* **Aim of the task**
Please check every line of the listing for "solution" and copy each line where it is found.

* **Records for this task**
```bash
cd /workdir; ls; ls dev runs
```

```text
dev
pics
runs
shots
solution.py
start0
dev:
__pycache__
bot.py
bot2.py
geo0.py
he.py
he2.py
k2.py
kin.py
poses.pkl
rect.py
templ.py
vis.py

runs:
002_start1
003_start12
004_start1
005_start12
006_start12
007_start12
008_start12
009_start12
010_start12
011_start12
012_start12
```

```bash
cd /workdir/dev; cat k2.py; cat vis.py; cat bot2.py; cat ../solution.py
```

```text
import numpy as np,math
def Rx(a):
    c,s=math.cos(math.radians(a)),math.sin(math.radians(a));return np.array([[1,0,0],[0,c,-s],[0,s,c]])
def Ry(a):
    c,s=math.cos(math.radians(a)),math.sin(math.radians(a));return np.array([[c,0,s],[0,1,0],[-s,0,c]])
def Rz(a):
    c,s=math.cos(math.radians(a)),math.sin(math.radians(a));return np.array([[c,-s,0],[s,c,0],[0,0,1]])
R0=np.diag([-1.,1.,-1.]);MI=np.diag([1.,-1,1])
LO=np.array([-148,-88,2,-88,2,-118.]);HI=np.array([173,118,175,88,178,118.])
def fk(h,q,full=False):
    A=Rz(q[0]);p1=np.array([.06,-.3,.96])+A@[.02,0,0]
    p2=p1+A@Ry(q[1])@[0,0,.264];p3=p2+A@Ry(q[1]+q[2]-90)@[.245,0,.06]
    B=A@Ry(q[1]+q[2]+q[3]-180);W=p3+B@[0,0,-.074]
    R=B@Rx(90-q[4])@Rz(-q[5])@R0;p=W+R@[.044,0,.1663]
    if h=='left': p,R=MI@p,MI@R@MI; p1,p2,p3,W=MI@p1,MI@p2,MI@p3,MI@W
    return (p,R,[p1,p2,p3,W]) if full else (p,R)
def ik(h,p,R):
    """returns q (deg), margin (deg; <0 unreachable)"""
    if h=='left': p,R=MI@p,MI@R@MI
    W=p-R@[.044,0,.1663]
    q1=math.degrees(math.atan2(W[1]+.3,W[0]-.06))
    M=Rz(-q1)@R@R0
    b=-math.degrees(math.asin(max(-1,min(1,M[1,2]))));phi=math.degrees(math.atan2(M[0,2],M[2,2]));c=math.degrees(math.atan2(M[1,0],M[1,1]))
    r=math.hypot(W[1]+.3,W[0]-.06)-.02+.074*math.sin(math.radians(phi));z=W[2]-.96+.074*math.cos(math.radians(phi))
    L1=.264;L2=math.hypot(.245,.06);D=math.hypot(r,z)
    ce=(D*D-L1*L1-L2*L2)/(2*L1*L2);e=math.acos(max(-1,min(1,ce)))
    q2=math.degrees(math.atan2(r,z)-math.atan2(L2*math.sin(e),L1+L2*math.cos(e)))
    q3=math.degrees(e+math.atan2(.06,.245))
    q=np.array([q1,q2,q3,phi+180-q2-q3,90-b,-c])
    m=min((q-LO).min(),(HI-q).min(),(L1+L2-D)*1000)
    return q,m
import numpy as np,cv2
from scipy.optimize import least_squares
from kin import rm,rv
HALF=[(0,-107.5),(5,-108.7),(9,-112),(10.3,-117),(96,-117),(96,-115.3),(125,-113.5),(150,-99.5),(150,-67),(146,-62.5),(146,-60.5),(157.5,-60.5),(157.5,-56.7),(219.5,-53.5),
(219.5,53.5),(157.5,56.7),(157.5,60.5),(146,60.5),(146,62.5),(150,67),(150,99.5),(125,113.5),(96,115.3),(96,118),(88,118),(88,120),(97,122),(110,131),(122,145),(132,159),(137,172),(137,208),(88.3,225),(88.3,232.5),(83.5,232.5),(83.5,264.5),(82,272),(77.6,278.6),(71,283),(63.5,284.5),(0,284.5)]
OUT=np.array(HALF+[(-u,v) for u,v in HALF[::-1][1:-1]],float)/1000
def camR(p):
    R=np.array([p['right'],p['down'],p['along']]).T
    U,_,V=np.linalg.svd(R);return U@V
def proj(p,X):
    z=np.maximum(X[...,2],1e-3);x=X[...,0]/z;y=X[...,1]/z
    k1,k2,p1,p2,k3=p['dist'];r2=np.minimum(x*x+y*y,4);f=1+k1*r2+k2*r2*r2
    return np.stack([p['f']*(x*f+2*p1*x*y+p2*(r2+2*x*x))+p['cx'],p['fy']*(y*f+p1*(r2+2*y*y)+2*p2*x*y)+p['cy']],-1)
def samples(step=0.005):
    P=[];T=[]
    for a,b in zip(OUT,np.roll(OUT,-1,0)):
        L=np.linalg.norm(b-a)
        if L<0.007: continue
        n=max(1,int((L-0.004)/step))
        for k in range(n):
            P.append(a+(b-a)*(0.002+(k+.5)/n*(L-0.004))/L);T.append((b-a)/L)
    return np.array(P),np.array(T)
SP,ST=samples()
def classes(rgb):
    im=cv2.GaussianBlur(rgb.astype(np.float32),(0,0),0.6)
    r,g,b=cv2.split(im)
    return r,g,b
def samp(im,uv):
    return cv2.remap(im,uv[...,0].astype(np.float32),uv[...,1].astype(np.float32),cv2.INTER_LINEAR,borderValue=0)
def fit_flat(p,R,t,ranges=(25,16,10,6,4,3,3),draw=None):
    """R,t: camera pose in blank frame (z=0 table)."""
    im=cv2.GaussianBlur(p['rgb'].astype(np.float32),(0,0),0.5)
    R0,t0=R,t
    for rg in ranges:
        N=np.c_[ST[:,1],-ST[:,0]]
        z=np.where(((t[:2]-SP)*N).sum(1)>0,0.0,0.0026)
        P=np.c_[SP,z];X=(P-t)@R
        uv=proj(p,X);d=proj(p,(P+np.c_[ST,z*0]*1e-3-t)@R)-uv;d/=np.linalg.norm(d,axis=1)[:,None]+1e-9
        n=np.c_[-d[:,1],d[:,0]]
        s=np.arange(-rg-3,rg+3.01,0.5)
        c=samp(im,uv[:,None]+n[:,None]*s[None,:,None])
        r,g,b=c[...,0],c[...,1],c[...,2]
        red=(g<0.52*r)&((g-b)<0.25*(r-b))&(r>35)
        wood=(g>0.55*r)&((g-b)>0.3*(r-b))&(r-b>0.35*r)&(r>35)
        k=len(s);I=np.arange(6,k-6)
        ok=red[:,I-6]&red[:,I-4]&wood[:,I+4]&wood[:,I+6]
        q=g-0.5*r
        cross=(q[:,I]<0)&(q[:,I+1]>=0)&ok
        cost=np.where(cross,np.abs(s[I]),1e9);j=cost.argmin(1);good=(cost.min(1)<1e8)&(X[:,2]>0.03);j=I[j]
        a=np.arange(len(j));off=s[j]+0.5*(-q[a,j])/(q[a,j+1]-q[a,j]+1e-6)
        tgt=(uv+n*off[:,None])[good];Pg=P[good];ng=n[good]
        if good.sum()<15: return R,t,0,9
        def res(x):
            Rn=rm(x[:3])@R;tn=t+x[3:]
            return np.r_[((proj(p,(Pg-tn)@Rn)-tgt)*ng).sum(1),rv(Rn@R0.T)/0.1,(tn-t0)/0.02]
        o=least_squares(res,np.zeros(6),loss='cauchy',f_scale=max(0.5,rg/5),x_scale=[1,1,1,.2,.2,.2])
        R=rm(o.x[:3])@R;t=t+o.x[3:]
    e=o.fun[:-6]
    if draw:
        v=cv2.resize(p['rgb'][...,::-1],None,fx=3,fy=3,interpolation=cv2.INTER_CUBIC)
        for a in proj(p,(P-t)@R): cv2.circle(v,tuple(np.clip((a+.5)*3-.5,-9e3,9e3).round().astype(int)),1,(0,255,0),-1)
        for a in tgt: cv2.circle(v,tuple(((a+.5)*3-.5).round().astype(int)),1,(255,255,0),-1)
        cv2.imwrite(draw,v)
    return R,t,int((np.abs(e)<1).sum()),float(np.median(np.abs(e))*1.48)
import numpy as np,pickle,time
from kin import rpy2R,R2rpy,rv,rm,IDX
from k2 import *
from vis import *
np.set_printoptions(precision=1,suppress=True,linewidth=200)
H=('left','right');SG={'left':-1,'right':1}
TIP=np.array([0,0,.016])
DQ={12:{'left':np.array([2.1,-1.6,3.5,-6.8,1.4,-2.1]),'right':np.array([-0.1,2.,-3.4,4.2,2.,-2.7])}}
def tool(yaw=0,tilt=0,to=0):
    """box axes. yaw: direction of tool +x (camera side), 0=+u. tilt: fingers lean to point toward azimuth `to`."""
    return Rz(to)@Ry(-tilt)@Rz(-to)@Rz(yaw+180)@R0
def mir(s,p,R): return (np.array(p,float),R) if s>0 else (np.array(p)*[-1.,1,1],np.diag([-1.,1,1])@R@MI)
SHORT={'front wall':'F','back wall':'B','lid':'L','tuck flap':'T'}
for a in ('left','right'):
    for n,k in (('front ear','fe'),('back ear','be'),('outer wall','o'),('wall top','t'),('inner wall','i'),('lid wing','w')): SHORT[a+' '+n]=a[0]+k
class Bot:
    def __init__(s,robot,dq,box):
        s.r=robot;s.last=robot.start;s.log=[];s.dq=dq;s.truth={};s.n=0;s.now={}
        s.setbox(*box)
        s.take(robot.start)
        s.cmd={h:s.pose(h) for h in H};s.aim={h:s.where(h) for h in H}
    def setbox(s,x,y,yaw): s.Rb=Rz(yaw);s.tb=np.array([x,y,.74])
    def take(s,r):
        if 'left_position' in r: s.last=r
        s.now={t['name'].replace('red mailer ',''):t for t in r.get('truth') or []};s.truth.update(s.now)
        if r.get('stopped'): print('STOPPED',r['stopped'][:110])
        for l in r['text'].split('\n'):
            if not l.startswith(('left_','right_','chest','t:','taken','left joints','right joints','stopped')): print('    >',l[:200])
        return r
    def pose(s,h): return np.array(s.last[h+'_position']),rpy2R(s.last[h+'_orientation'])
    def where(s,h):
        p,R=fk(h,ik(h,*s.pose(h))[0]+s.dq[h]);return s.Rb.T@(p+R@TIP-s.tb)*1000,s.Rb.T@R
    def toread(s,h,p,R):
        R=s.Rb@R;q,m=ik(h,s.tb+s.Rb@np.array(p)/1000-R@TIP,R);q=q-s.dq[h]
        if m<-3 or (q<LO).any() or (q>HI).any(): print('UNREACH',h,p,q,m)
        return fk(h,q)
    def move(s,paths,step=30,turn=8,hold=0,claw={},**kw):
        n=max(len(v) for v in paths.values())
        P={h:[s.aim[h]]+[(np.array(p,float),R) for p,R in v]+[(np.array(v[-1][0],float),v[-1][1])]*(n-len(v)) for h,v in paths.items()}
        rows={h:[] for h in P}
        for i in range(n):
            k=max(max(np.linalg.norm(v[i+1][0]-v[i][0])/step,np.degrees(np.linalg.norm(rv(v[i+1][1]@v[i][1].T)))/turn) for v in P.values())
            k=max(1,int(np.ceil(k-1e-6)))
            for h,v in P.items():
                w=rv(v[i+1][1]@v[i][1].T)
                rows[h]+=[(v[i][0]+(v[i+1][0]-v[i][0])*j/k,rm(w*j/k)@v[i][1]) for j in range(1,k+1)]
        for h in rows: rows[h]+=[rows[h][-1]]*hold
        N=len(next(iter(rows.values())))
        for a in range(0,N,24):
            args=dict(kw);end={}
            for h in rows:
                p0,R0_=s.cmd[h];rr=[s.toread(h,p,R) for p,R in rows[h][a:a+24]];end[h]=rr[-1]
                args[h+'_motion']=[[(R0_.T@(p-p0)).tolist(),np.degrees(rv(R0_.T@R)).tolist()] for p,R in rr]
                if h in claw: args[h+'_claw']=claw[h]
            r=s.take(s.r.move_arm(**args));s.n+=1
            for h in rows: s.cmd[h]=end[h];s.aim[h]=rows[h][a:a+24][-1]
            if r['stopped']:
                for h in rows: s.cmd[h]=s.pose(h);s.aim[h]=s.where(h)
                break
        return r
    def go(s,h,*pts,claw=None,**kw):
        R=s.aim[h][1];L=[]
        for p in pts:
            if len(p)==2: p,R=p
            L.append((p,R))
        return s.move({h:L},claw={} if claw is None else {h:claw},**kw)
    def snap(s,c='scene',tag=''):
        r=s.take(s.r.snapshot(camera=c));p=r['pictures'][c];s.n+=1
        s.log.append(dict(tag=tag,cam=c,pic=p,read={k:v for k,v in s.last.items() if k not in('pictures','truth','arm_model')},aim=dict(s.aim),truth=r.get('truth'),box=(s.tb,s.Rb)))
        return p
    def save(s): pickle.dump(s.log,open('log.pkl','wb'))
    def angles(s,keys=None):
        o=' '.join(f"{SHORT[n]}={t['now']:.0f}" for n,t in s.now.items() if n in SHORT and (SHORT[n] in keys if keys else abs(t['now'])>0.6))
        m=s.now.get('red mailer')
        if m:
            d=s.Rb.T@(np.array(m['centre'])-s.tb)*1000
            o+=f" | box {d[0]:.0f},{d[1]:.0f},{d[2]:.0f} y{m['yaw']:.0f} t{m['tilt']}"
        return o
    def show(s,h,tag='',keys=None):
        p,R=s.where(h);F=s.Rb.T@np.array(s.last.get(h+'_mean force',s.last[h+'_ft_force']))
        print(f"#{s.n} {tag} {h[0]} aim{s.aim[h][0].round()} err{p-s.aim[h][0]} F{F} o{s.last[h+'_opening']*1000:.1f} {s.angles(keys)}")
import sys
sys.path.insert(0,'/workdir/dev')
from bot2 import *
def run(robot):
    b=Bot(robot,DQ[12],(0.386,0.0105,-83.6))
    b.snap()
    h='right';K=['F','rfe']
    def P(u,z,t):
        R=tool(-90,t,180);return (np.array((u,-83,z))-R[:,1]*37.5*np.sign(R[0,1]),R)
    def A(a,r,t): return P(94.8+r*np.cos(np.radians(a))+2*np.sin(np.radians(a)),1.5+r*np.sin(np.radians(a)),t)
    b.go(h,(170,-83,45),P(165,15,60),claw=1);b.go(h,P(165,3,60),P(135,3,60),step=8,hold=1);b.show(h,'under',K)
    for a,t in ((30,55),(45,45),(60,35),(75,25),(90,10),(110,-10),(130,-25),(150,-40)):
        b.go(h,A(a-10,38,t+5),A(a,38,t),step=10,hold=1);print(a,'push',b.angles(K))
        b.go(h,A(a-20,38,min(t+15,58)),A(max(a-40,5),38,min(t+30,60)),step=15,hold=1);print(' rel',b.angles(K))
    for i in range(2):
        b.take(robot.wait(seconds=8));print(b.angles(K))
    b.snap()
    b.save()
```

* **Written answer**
solution.py
cd /workdir/dev; cat k2.py; cat vis.py; cat bot2.py; cat ../solution.py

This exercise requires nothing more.